O militar Brad Paxton retorna aos Estados Unidos como um herói de guerra, após salvar colegas durante a invasão à Síria. Ele ainda sofre com os traumas do confronto, quando sua esposa, uma arqueóloga famosa, é sequestrada por terroristas entre o Marrocos e a Argélia. Brad precisa retornar à África para salvá-la.

Crítica

Imagine um filme onde um estrangeiro chega ao Brasil pela primeira vez. Ele observa as praias maravilhosas do Rio de Janeiro, as mulheres seminuas, e decide escutar uma roda de samba. No minuto em que põe os pés fora da Zona Sul, é sequestrado por traficantes negros e levado ao morro, onde sofre torturas enquanto testemunha a venda ilegal de armas e drogas. Este retrato estereotipado enfureceria parte considerável do público brasileiro caso fosse produzido atualmente (e já foi feito algumas vezes no passado recente). Ele corresponderia ao olhar estrangeiro para exportação, promovendo uma caricatura do país tanto no seu melhor (as paisagens) quanto no pior (o crime). O Resgate: O Dia da Redenção (2021) aplica este ponto de vista ao Marrocos, com um detalhe importante: embora se trate de uma produção norte-americana, ela foi elaborada por um cineasta marroquino, Hicham Hajji. Ou seja, ele possui plena consciência da complexidade de seu país. Entretanto, prefere apelar ao imaginário coletivo das dunas a perder de vista e dos terroristas sanguinários pelo deserto. A experiência se assemelha àquela de assistir ao filme fictício descrito acima, sobre o “Brasil selvagem”, pelas mãos de um cineasta brasileiro.

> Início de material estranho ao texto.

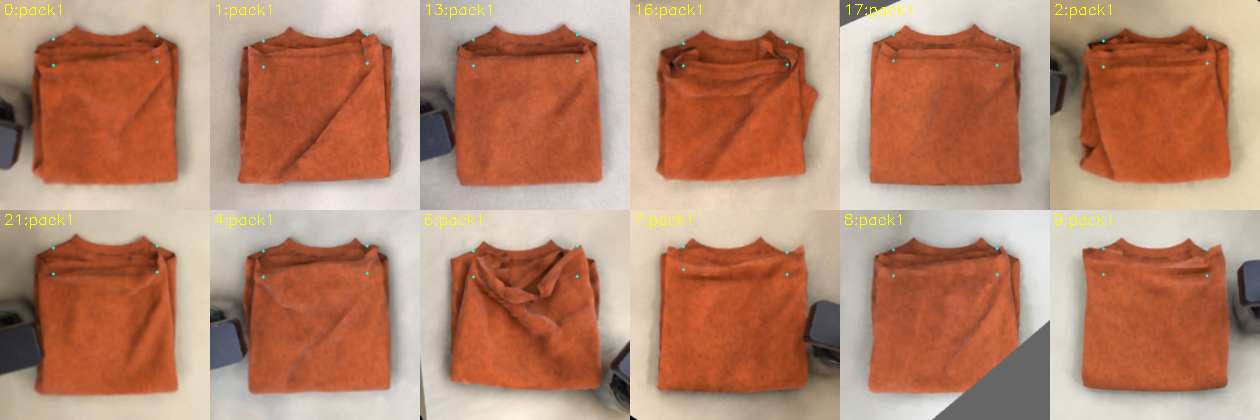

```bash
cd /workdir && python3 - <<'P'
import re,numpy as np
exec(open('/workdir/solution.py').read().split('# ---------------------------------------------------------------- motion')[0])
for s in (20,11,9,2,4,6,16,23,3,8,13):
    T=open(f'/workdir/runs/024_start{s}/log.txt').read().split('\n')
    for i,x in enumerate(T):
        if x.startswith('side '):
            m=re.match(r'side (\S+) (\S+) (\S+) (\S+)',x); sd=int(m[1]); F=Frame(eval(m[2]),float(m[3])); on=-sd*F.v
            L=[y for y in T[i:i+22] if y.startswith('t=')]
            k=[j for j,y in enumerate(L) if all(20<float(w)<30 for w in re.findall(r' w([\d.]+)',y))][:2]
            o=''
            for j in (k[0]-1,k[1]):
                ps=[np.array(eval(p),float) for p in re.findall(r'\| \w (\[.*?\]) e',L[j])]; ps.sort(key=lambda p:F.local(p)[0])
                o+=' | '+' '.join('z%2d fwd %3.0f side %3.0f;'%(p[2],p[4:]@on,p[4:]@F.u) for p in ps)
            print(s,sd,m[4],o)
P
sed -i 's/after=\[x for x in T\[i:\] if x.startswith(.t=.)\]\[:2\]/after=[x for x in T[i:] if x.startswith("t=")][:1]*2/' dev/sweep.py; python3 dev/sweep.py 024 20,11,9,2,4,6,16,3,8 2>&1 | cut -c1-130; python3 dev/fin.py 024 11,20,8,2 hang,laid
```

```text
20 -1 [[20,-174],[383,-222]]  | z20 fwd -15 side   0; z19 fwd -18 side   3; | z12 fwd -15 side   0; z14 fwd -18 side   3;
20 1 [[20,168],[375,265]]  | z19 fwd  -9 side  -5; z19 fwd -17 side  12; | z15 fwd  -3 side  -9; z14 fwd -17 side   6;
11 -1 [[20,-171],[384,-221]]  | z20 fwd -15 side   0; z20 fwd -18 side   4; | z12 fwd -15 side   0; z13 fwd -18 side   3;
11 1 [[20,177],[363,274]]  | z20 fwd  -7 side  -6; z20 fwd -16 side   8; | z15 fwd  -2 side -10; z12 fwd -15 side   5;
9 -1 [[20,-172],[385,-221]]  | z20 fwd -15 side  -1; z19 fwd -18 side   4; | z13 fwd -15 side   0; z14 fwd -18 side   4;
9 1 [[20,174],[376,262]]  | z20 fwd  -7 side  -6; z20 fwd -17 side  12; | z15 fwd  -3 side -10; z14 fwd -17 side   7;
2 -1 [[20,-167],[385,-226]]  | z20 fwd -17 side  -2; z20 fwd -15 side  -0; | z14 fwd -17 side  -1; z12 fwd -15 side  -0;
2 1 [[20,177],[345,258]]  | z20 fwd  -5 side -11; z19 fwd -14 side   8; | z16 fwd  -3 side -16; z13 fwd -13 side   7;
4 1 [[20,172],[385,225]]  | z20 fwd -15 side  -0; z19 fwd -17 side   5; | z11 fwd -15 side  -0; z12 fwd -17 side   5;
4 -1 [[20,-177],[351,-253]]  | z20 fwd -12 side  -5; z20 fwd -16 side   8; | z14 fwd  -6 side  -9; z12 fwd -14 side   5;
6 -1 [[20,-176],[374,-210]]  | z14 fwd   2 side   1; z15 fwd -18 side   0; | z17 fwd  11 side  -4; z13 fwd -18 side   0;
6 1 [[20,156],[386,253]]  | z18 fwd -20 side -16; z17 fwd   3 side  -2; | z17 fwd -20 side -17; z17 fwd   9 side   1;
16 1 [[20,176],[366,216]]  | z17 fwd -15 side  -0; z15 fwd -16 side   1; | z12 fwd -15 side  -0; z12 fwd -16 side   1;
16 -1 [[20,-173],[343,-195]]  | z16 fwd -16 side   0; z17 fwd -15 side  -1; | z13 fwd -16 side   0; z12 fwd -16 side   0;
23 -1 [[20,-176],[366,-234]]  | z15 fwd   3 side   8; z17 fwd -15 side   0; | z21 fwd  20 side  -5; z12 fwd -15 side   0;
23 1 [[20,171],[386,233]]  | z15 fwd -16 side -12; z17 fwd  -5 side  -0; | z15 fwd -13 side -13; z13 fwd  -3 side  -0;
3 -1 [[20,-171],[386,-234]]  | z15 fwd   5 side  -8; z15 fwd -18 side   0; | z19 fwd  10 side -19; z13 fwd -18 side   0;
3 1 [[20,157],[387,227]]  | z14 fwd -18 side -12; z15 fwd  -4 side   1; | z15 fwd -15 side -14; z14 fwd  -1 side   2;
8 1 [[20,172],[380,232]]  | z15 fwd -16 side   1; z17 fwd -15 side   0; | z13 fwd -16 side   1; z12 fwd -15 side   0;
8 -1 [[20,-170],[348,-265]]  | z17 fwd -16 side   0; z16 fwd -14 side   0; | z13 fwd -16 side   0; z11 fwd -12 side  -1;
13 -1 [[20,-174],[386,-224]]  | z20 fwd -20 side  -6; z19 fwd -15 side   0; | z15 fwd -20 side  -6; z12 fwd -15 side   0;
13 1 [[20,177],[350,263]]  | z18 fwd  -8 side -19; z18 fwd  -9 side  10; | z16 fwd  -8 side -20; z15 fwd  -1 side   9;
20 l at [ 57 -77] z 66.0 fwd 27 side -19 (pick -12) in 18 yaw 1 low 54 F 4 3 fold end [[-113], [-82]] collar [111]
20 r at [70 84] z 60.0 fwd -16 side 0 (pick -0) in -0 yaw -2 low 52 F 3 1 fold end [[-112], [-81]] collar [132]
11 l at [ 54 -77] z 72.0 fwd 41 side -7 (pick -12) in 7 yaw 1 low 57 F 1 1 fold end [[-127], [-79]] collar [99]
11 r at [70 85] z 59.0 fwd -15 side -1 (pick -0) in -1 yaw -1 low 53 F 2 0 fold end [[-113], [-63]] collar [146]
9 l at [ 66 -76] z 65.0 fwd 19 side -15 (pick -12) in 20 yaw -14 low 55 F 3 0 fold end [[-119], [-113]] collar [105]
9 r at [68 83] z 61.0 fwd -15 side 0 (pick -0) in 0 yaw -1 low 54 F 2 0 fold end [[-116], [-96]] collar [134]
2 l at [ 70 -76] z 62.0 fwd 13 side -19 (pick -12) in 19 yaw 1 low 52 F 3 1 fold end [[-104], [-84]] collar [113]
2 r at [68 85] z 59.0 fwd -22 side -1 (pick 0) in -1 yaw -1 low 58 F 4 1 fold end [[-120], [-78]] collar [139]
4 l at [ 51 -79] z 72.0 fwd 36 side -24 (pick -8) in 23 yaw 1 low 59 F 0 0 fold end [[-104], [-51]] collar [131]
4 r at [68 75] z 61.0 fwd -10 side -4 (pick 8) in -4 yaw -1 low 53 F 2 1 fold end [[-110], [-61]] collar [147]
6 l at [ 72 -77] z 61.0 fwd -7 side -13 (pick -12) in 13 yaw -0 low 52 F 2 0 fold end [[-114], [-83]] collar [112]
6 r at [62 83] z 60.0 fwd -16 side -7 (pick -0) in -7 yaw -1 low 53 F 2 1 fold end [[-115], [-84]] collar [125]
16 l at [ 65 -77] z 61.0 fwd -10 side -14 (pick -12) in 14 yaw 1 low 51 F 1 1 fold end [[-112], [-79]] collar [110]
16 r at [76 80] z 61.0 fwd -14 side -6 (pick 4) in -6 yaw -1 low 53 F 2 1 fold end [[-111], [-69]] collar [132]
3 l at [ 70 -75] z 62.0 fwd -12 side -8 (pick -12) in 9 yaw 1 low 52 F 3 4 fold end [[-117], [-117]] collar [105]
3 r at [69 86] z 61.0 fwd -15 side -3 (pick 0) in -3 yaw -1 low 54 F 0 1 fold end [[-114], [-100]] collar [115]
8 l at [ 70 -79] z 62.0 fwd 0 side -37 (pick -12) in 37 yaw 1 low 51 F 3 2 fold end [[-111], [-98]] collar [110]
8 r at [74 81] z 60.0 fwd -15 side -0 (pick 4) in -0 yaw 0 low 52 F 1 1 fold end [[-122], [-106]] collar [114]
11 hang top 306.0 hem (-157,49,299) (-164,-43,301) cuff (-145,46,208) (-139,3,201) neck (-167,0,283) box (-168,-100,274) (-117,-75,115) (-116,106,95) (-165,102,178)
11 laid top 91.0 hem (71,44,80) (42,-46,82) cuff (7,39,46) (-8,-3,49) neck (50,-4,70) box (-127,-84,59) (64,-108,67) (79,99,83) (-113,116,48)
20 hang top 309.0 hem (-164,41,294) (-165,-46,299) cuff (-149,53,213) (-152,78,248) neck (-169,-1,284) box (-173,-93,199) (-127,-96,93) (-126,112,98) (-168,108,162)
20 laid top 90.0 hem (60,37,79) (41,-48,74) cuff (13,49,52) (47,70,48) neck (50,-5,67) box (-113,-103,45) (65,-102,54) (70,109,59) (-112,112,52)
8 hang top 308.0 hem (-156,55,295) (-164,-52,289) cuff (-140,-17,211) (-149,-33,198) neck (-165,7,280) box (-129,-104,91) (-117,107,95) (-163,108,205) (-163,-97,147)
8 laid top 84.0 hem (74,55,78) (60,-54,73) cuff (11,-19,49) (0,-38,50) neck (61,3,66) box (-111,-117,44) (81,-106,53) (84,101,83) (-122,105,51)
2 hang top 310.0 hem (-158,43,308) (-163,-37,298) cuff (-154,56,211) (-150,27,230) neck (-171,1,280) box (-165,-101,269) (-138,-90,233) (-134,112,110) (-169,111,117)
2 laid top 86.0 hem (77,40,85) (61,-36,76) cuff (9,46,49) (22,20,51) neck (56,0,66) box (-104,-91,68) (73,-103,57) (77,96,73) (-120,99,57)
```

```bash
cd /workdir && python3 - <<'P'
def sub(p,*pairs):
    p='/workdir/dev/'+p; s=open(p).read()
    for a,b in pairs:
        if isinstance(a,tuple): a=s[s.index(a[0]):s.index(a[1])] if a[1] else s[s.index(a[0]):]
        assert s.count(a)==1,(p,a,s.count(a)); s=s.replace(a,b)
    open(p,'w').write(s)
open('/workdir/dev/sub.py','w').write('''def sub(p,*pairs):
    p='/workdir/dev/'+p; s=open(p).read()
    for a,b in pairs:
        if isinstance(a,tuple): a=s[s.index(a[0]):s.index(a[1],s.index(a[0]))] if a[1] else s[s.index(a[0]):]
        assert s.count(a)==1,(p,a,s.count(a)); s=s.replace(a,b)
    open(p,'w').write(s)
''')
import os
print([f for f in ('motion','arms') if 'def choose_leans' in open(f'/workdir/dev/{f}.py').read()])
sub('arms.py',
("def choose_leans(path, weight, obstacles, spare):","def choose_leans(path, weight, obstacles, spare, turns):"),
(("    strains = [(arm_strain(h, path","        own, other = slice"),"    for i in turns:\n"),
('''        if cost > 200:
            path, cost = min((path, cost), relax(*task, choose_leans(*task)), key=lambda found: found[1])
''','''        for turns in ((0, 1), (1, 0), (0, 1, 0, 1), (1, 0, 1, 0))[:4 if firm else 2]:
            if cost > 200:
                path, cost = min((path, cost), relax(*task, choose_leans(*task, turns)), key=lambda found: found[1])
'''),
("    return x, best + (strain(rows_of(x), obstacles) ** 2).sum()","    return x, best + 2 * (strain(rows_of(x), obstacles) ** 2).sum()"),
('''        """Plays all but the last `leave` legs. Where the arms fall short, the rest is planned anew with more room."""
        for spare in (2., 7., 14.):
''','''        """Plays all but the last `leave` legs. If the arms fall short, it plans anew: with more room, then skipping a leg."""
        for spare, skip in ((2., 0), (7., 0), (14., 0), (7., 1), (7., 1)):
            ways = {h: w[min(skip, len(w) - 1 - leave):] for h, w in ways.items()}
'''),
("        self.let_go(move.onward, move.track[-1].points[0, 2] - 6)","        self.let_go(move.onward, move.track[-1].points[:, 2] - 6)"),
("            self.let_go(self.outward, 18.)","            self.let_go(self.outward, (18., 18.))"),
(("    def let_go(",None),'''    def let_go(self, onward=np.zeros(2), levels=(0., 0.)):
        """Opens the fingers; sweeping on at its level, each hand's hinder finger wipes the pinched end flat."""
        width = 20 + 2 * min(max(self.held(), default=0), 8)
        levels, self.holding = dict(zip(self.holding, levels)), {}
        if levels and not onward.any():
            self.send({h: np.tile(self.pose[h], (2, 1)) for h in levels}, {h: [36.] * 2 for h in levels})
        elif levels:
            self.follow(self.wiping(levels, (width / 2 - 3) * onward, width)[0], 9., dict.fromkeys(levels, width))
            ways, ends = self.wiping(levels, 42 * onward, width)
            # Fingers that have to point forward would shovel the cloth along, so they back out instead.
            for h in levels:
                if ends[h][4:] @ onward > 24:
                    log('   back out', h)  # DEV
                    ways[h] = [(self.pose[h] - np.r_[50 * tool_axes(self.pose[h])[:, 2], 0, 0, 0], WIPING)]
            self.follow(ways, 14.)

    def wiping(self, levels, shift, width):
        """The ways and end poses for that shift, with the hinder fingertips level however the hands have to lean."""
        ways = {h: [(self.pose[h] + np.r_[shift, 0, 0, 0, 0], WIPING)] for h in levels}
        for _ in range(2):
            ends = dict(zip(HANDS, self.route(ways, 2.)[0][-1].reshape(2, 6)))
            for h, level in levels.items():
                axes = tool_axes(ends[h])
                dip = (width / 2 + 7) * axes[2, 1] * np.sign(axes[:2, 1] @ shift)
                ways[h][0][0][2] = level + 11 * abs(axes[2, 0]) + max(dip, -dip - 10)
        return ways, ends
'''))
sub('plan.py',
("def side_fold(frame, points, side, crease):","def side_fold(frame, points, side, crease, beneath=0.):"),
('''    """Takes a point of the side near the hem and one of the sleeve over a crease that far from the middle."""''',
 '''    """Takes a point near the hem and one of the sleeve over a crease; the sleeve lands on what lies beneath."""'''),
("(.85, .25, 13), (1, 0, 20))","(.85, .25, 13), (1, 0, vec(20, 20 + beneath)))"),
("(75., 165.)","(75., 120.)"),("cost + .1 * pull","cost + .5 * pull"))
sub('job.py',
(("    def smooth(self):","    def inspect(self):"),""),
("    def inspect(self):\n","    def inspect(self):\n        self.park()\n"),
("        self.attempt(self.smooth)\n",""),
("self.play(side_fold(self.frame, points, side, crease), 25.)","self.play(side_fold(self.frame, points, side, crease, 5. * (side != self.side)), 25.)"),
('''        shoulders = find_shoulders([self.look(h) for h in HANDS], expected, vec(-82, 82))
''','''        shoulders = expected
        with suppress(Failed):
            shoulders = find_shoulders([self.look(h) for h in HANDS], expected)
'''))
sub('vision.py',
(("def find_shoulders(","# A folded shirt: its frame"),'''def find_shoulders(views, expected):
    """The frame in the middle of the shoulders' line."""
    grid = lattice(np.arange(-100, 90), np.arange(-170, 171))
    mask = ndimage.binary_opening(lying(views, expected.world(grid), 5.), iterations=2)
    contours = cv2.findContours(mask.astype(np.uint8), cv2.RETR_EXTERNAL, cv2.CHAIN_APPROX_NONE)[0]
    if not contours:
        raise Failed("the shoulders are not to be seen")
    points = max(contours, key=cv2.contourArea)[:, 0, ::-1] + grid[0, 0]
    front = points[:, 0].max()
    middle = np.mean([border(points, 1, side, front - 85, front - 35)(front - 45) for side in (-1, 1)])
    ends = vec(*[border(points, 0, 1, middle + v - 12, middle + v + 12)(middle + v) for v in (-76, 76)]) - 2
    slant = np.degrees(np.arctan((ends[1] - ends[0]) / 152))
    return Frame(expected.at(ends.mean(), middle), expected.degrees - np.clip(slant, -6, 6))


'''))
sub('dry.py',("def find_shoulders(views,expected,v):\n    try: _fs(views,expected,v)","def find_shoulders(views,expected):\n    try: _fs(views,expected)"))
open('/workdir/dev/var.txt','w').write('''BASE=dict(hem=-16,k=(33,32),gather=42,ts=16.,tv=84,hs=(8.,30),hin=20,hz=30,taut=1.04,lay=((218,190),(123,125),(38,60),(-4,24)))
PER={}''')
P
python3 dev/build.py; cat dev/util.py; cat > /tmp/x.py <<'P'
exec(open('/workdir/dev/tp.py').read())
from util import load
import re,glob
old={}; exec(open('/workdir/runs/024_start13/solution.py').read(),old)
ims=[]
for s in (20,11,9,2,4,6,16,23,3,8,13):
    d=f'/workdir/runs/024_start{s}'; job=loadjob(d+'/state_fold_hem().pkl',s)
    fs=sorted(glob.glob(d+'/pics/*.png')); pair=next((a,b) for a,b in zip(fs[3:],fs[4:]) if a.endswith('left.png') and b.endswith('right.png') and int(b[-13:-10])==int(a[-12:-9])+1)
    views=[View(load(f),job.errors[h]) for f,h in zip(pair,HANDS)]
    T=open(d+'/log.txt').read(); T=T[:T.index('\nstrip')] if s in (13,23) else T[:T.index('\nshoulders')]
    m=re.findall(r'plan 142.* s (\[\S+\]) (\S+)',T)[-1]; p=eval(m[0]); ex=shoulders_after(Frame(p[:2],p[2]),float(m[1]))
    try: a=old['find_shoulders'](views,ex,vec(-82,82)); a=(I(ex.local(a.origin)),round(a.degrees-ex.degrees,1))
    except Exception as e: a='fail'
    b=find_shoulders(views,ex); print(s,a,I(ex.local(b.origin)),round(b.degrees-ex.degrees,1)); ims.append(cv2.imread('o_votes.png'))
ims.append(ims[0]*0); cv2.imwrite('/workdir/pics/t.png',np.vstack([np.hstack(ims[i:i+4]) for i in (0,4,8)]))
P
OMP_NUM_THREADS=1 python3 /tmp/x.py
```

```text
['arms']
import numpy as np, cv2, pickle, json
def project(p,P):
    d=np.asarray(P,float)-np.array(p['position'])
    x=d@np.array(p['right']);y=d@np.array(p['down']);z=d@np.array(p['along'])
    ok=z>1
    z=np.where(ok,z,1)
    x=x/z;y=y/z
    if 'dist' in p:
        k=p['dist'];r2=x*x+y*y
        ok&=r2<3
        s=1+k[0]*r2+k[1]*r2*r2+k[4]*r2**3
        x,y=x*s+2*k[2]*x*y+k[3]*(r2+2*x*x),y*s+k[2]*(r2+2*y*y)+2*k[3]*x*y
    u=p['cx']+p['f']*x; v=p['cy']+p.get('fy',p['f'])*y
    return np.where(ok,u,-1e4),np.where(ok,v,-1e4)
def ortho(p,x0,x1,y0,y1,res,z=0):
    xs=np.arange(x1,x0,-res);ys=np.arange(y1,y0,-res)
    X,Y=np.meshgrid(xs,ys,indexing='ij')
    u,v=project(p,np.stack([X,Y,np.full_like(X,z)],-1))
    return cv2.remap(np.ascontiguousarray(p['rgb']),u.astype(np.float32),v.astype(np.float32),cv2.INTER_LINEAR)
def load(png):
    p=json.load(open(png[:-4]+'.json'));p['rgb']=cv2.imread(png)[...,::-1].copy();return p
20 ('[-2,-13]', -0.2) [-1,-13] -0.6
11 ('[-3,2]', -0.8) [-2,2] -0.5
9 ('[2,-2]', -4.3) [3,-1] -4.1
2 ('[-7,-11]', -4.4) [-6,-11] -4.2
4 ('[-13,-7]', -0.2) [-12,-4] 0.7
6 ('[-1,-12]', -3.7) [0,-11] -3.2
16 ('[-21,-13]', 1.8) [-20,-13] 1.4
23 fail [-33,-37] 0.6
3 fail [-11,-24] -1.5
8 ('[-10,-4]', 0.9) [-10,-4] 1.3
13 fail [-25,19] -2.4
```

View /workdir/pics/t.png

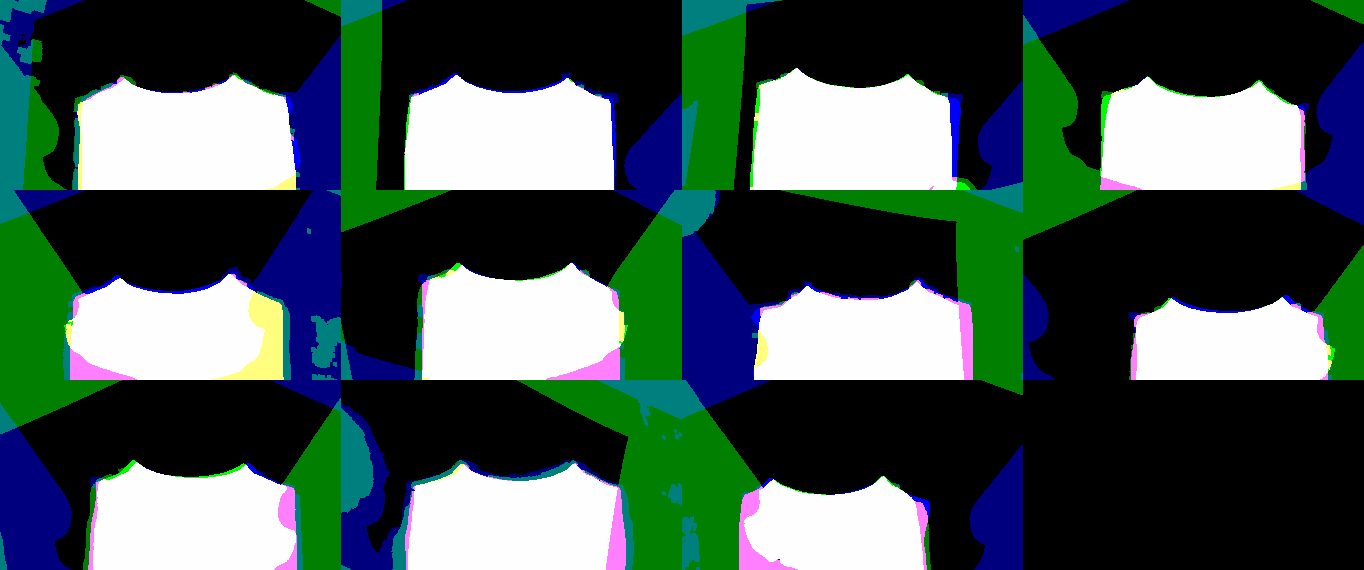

O roteiro segue à risca a trajetória do herói norte-americano. Ele é forte, destemido, incorruptível, pai amoroso, marido gentil e militar condecorado, cuja esposa é sequestrada assim que chega à fronteira entre Marrocos e Argélia. Brad (Gary Dourdan) veste a camisa e pega o primeiro voo para combater os poderosos terroristas, desmantelar com os próprios punhos um núcleo do extremismo global, solucionar o dilema de ordem mundial e resgatar a mocinha indefesa. Este tipo de posicionamento à moda antiga (o americano salvador, o árabe malvado, a mulher ingênua e chorosa, o homem sozinho-contra-todos) transmite um curioso senso de potência e virilidade: o herói precisa ser musculoso, bruto, sexualizado (a esposa está grávida), e corajoso a ponto de resolver o problema que nenhum serviços de inteligência do mundo solucionou até então. Nestas produções, o homem onipotente e onipresente se assemelha a um deus vigoroso para quem a reflexão implica em fraqueza: basta pegar em armas e atirar a esmo para garantir a paz. Não é preciso ter visto muitas produções de ação dos anos 1980 e 1990 para saber qual lado prevalecerá, e qual fim terá o casal formado por marido ativo e esposa passiva. Sabendo que o cinema contemporâneo já propôs diversas maneiras de romper com essa xenofobia, ou pelo menos ridicularizá-la (caso de John Wick 3: Parabellum, 2019), a iniciativa de 2021 soa ainda mais anacrônica.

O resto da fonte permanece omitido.